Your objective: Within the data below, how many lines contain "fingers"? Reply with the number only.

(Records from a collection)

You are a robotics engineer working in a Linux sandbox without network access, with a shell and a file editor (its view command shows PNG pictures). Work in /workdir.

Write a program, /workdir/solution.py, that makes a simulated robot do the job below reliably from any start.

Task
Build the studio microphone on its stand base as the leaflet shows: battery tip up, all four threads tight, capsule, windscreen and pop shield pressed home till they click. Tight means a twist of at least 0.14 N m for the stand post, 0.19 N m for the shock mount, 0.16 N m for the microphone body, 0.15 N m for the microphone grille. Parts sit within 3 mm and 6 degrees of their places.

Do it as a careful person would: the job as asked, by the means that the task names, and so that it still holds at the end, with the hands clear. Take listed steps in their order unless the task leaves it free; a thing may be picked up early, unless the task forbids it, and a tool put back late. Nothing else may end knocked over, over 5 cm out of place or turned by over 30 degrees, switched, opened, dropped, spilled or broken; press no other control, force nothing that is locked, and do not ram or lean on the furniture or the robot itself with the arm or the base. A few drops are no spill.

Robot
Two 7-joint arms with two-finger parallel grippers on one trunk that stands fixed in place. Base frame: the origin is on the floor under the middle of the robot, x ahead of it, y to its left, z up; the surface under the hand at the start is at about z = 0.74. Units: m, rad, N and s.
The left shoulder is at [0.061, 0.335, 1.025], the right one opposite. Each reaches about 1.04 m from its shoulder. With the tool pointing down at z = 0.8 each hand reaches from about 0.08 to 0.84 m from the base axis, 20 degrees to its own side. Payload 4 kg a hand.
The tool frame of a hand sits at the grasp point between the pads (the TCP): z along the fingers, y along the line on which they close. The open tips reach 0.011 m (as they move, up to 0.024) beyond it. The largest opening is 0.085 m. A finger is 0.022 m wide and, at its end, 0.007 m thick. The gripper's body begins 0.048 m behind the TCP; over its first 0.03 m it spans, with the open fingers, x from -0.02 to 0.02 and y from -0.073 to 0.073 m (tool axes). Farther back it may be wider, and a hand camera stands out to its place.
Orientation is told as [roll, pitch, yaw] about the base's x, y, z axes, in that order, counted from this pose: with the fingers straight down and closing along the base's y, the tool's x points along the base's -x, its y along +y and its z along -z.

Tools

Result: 2